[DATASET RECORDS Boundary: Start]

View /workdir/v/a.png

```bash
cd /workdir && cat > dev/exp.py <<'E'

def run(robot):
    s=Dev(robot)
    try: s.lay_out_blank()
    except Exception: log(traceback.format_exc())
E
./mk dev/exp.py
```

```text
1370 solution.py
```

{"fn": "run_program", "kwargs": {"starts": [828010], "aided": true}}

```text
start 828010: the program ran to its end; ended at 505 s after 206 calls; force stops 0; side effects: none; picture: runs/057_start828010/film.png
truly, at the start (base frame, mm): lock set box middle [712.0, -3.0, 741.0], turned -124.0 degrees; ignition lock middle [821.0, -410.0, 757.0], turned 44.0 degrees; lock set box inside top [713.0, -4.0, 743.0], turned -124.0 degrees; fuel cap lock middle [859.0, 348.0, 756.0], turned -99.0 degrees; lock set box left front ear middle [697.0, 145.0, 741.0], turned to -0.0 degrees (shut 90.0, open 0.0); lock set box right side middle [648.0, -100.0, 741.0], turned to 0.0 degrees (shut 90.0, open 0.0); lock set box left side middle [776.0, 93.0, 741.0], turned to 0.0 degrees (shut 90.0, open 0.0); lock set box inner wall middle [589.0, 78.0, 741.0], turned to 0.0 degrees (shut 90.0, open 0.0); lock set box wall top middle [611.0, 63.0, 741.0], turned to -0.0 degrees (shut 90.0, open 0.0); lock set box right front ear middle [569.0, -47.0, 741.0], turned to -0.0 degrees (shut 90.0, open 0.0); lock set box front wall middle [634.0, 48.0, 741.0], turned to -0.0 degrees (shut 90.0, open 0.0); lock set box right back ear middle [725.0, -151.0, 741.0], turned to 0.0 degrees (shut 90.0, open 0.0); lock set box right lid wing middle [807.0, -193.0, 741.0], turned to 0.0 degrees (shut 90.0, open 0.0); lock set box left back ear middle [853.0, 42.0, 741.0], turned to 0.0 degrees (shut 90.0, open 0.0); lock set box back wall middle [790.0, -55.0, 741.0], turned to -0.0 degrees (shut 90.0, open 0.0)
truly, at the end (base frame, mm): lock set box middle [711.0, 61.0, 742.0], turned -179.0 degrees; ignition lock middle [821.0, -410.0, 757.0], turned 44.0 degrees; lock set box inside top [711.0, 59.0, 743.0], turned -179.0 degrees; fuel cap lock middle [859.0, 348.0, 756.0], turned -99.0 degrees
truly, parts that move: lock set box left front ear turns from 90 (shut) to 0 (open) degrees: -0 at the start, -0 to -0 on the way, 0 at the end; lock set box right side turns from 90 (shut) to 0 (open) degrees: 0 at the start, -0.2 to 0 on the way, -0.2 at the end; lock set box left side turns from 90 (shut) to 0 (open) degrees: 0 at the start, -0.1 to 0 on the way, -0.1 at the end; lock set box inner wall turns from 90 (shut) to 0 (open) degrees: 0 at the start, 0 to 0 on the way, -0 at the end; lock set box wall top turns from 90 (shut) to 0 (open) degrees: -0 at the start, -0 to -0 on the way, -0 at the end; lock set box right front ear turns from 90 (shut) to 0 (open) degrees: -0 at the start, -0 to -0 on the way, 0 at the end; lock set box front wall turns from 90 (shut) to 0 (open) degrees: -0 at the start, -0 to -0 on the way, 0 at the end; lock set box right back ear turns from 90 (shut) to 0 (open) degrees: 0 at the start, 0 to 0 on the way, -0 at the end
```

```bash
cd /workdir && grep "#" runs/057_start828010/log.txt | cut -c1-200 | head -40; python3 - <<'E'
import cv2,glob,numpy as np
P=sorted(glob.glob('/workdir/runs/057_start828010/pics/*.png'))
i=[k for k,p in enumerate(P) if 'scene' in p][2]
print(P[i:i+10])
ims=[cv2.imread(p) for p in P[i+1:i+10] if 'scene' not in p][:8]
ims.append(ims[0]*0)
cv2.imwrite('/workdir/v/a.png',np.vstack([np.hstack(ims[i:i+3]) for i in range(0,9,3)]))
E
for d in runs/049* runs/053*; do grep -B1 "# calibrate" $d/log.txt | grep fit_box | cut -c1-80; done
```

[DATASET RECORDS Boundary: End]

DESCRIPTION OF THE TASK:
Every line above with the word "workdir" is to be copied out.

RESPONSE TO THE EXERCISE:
View /workdir/v/a.png
cd /workdir && cat > dev/exp.py <<'E'
cd /workdir && grep "#" runs/057_start828010/log.txt | cut -c1-200 | head -40; python3 - <<'E'
P=sorted(glob.glob('/workdir/runs/057_start828010/pics/*.png'))
cv2.imwrite('/workdir/v/a.png',np.vstack([np.hstack(ims[i:i+3]) for i in range(0,9,3)]))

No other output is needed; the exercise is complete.